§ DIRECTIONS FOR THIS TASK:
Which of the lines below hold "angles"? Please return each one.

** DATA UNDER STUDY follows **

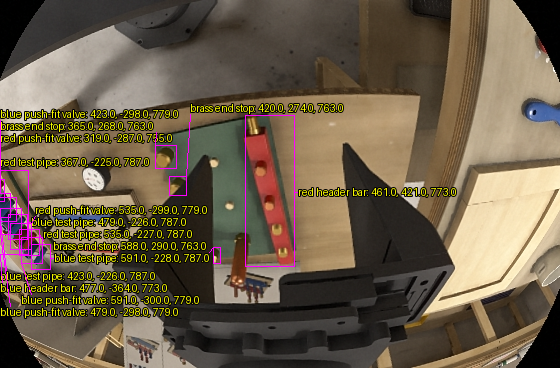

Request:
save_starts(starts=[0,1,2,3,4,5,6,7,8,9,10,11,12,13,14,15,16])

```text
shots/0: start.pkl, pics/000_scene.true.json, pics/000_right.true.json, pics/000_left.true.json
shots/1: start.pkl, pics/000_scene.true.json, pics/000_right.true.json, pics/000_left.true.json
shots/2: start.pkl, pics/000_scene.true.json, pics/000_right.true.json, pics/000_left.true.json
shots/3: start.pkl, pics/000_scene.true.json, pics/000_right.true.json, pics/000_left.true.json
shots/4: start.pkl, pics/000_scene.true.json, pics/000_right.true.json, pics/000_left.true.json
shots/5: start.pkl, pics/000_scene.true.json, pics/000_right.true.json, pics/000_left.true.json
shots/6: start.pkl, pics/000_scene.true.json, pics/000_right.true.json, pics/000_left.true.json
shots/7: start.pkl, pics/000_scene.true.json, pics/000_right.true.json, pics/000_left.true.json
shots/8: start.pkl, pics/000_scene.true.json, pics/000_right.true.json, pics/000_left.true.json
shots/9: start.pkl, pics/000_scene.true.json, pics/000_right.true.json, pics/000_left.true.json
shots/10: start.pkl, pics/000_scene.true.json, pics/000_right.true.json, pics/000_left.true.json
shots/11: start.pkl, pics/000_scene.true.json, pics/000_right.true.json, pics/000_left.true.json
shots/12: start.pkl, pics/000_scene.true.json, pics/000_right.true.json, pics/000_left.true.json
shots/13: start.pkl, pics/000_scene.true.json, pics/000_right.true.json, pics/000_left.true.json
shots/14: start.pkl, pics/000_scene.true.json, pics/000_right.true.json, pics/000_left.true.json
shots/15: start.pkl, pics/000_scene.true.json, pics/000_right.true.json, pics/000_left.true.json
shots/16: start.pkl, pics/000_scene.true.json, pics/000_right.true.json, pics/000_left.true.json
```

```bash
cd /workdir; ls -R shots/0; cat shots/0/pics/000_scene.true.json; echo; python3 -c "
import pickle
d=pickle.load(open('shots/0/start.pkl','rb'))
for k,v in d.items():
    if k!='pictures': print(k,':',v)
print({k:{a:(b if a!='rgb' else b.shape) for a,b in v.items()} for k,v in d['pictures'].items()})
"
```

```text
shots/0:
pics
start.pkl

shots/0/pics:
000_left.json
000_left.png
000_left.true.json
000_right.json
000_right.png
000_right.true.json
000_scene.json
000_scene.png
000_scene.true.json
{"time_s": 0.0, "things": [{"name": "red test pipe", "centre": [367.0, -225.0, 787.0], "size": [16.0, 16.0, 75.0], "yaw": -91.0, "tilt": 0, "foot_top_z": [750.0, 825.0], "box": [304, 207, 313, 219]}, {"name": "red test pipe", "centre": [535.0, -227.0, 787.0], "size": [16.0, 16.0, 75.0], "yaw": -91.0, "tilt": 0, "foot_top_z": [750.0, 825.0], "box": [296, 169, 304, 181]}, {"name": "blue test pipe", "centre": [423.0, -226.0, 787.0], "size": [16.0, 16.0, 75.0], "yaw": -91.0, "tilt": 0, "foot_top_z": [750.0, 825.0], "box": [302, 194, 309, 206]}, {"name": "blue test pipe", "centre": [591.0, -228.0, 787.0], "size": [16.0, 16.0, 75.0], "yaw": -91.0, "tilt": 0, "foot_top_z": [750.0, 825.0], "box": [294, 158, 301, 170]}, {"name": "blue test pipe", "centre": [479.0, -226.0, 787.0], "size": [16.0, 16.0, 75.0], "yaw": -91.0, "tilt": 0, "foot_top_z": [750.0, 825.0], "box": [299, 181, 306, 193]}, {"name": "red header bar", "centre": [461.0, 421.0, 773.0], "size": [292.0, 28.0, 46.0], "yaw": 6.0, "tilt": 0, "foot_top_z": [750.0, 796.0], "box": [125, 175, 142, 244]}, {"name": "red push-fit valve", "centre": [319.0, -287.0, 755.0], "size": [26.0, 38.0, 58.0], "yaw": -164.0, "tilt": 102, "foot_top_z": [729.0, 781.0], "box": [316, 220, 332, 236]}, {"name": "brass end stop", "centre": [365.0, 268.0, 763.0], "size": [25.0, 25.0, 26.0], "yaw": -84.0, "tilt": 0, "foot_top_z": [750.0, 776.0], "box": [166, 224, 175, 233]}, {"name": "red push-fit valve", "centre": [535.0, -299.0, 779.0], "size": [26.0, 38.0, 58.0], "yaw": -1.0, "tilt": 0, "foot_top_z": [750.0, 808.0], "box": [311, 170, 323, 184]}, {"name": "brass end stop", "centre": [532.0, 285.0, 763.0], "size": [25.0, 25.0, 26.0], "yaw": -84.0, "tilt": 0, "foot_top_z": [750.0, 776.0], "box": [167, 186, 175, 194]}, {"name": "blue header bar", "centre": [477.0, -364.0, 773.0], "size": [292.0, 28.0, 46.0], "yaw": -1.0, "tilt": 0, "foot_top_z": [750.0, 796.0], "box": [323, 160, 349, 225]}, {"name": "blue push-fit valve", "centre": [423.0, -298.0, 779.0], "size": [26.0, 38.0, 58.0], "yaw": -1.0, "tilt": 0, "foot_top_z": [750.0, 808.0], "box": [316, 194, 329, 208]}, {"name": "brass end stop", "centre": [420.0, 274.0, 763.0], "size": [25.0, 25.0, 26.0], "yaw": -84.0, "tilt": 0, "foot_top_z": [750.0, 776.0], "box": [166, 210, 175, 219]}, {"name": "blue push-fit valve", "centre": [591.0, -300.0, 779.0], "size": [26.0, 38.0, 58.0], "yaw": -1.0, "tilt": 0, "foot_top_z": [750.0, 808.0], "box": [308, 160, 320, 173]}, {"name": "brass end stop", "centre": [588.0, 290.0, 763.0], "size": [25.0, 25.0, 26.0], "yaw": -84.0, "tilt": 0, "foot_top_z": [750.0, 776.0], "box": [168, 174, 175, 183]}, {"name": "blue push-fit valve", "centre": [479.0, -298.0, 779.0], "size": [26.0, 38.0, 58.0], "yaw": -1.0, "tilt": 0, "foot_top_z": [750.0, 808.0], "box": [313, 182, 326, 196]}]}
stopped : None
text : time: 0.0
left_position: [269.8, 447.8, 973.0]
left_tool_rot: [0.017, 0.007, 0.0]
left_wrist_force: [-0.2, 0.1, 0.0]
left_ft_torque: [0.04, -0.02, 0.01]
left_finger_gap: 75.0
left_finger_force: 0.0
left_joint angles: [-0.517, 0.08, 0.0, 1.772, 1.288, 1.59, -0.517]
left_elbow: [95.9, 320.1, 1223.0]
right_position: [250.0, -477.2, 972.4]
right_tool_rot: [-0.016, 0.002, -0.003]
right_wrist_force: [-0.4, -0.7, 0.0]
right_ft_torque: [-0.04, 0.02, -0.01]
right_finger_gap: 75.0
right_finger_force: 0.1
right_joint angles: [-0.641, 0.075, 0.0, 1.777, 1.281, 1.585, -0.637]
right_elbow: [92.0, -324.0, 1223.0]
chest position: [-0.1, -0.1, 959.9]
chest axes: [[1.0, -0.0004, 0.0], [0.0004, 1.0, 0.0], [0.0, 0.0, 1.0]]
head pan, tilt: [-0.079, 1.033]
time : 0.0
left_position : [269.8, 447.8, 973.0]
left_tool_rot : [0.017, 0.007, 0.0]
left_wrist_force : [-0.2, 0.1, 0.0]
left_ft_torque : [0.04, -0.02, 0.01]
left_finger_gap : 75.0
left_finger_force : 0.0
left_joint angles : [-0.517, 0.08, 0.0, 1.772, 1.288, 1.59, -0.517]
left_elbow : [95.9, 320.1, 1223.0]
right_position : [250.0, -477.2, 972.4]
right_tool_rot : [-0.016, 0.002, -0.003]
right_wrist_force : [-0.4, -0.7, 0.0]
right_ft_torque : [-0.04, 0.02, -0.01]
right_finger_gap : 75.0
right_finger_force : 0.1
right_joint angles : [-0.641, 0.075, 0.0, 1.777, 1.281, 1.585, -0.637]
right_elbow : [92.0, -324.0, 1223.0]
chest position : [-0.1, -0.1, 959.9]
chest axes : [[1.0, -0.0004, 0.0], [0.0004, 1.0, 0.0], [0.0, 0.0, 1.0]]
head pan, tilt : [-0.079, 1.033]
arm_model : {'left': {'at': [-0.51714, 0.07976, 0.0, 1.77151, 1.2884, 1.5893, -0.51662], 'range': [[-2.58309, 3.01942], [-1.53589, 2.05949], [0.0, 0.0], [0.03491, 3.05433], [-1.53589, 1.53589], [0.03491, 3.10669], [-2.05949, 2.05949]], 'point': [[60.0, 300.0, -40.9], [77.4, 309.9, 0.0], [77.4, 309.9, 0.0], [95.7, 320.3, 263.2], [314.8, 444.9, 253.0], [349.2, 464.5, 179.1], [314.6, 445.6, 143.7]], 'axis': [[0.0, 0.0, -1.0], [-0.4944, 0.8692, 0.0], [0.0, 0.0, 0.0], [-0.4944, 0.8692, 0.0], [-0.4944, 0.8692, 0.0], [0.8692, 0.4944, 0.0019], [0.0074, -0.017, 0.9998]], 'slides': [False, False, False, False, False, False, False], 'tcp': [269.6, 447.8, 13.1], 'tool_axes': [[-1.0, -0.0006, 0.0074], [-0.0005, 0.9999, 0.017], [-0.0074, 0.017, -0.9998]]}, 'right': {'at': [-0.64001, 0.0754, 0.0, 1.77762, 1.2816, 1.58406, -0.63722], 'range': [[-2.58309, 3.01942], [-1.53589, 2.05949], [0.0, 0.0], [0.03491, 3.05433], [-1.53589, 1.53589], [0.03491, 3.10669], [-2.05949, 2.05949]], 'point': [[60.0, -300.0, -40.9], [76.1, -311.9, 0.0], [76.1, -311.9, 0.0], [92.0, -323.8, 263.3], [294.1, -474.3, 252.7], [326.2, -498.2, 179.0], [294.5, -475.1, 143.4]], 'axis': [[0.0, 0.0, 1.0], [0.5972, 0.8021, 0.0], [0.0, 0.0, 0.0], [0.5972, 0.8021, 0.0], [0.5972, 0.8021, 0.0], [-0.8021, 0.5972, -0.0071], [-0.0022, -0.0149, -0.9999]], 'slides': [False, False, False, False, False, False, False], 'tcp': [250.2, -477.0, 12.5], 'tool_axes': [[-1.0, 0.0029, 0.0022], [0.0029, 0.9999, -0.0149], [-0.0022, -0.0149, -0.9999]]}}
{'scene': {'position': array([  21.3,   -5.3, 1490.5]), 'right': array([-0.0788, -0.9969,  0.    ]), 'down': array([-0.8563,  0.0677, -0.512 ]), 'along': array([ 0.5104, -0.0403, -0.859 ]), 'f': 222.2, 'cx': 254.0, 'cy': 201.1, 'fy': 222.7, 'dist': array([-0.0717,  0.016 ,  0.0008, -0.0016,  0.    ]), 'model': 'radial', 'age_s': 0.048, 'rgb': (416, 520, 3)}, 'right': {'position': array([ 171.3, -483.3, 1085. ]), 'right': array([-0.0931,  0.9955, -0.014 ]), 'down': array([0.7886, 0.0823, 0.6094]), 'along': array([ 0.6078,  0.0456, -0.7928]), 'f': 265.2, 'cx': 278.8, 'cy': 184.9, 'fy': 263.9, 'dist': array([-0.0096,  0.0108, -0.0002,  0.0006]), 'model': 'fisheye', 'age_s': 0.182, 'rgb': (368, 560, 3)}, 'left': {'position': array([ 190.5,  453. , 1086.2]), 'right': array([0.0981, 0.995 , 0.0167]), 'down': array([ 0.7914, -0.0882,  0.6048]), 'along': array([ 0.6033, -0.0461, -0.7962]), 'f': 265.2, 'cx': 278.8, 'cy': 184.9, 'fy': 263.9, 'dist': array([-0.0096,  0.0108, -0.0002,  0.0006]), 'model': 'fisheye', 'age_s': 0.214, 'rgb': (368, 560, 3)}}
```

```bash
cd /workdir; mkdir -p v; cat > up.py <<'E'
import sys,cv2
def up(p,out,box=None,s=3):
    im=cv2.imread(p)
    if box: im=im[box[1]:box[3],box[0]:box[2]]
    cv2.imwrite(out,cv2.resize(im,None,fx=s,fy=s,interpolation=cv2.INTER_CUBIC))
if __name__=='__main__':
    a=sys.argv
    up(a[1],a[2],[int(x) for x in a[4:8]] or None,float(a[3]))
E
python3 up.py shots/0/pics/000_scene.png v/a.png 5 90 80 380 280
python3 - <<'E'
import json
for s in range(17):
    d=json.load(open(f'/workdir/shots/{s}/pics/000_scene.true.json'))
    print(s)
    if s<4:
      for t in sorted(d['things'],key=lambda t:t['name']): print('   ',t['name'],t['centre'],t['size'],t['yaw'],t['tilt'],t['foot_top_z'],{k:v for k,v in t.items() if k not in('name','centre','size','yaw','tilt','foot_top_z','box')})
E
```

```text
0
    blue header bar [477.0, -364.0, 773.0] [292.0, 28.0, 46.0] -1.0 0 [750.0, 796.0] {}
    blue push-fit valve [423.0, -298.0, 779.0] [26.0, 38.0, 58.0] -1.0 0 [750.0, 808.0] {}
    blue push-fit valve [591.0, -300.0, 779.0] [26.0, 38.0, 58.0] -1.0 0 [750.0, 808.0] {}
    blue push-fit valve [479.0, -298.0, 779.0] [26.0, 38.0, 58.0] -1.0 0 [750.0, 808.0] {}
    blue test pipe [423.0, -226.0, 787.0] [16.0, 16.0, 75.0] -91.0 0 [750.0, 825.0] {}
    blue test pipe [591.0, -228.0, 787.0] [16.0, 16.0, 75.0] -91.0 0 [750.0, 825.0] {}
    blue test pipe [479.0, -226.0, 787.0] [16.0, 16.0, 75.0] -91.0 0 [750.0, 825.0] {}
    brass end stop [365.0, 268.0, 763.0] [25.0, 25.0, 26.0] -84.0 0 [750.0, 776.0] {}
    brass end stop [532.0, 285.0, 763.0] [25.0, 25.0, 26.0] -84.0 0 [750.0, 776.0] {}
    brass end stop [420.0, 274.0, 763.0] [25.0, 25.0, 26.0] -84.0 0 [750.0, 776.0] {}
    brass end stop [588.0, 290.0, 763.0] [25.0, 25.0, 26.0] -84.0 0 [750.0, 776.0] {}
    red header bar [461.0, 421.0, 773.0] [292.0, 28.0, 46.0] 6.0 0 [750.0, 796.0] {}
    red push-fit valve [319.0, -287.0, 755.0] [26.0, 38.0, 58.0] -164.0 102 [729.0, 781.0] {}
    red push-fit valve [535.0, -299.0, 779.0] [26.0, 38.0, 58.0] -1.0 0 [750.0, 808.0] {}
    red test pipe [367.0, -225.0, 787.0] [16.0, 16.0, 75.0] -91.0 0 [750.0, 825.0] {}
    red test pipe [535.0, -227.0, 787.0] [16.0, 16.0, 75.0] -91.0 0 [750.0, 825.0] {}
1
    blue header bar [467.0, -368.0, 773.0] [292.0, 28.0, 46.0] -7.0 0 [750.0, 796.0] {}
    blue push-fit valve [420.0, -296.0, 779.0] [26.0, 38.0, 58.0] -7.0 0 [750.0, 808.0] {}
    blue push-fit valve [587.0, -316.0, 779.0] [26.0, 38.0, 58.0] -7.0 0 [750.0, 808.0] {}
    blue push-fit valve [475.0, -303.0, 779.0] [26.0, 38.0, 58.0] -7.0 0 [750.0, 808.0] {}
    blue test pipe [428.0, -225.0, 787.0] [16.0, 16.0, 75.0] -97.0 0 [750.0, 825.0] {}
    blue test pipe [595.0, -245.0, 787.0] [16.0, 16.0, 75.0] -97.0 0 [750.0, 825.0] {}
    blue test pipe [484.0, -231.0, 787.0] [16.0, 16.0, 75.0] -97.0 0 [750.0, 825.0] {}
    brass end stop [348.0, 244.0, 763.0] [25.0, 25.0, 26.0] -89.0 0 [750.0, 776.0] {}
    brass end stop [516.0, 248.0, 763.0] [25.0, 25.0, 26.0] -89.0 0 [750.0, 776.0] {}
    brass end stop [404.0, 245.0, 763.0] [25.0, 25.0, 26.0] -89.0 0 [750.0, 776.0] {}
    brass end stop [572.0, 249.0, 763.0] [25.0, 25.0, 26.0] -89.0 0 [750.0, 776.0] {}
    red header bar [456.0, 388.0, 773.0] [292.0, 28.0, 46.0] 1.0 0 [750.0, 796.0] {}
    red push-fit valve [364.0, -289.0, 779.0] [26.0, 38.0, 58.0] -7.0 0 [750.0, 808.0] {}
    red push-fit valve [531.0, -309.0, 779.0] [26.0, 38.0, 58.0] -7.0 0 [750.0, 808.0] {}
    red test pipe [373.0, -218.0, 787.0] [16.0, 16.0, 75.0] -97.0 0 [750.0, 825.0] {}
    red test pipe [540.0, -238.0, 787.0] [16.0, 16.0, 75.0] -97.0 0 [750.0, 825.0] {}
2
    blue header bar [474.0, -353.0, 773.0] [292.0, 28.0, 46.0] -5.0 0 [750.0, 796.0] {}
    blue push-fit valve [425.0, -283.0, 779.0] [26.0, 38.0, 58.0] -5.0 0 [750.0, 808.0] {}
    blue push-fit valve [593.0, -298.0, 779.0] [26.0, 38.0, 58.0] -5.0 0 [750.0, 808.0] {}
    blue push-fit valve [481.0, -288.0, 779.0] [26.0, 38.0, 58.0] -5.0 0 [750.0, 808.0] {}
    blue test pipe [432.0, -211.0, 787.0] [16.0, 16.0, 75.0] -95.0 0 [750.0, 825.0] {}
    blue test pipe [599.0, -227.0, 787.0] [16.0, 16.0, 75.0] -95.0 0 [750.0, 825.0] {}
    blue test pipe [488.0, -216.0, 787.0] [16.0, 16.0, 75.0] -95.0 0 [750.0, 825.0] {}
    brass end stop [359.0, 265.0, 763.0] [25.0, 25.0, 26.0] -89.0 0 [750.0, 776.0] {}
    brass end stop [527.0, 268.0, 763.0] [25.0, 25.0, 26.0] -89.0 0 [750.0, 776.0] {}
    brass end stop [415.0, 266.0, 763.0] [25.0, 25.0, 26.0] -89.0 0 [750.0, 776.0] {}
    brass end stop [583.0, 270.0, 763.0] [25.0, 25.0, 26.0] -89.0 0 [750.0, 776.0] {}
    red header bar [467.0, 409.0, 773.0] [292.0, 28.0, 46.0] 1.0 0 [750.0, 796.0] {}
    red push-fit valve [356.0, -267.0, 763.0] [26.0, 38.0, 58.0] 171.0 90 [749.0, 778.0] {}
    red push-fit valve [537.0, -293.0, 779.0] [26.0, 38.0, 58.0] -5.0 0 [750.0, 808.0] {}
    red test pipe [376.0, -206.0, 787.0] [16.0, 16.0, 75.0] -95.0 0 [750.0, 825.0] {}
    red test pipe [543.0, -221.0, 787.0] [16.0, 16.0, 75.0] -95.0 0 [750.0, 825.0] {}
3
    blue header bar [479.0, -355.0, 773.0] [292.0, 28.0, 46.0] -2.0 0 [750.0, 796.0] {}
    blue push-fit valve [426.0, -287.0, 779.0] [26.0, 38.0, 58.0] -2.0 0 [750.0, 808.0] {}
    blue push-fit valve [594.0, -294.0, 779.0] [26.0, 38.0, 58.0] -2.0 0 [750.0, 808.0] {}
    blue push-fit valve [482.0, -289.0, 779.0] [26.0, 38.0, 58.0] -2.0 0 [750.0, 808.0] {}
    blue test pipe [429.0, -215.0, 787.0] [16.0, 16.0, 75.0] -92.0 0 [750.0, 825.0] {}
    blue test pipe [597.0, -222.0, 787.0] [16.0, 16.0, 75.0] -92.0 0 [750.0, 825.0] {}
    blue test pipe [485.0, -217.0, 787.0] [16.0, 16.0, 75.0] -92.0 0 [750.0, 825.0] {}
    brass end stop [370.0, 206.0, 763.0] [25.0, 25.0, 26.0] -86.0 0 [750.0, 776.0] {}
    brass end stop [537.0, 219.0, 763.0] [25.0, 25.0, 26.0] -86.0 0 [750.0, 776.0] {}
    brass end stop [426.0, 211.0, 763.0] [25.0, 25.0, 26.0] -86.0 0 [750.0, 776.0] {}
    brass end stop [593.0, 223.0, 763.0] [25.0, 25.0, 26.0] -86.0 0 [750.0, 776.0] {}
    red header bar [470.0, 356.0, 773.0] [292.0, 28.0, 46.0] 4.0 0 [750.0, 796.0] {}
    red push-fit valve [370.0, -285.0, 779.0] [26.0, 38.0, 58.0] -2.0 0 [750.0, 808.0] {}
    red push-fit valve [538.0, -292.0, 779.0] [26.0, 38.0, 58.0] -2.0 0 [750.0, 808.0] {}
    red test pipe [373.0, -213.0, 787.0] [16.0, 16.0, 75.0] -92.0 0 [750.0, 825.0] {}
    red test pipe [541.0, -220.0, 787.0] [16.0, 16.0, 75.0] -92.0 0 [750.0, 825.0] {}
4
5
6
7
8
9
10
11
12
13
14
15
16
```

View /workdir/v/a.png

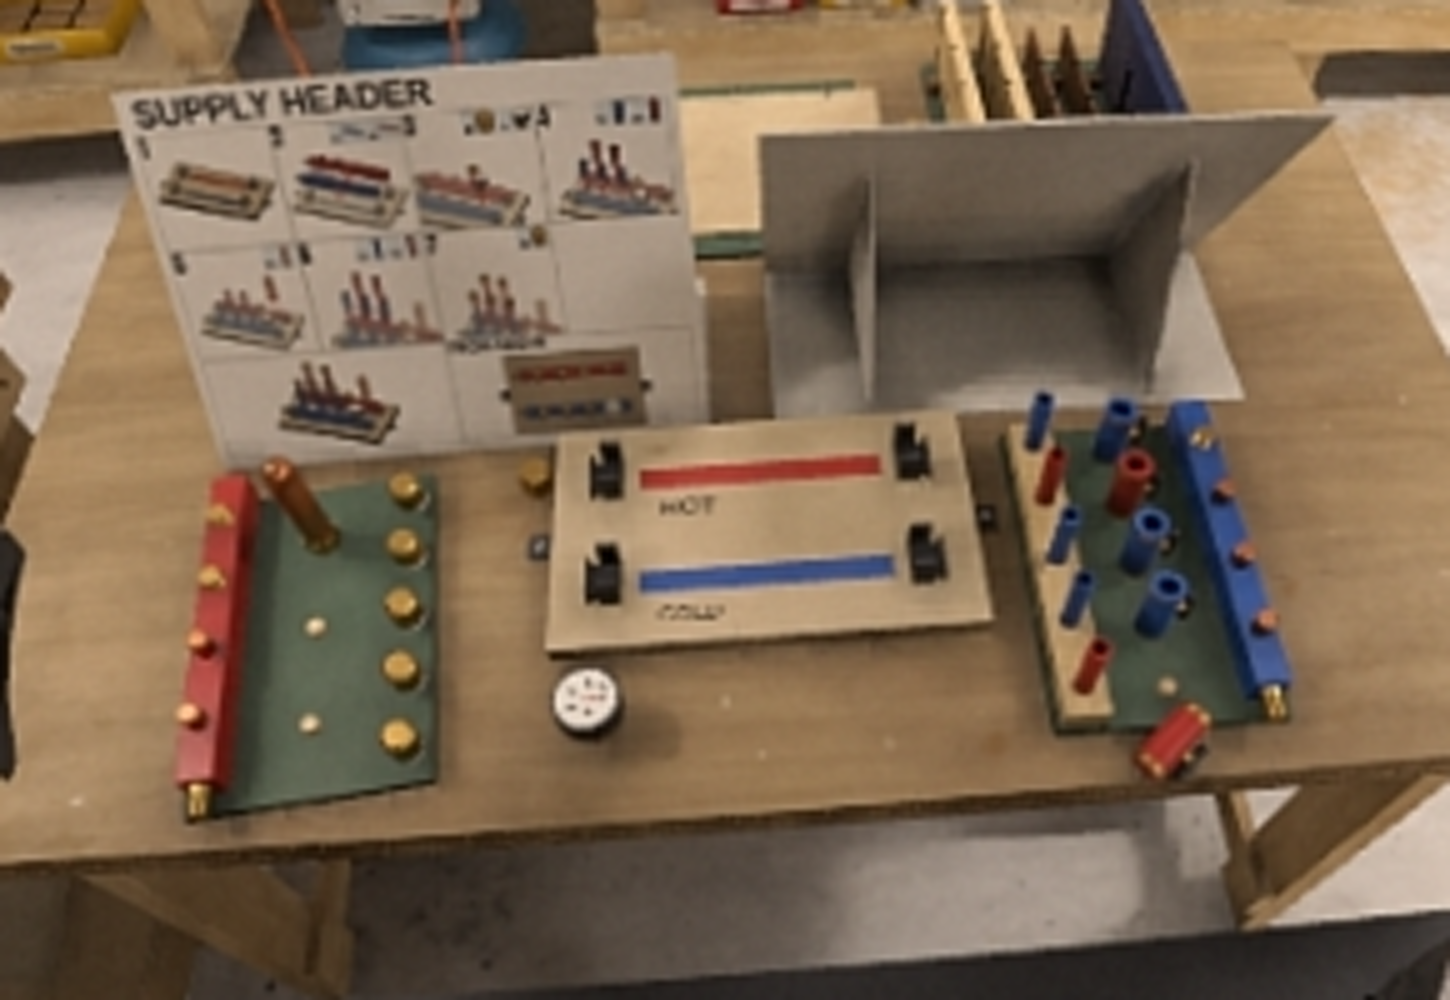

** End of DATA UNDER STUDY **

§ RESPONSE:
left_joint angles: [-0.517, 0.08, 0.0, 1.772, 1.288, 1.59, -0.517]
right_joint angles: [-0.641, 0.075, 0.0, 1.777, 1.281, 1.585, -0.637]
left_joint angles : [-0.517, 0.08, 0.0, 1.772, 1.288, 1.59, -0.517]
right_joint angles : [-0.641, 0.075, 0.0, 1.777, 1.281, 1.585, -0.637]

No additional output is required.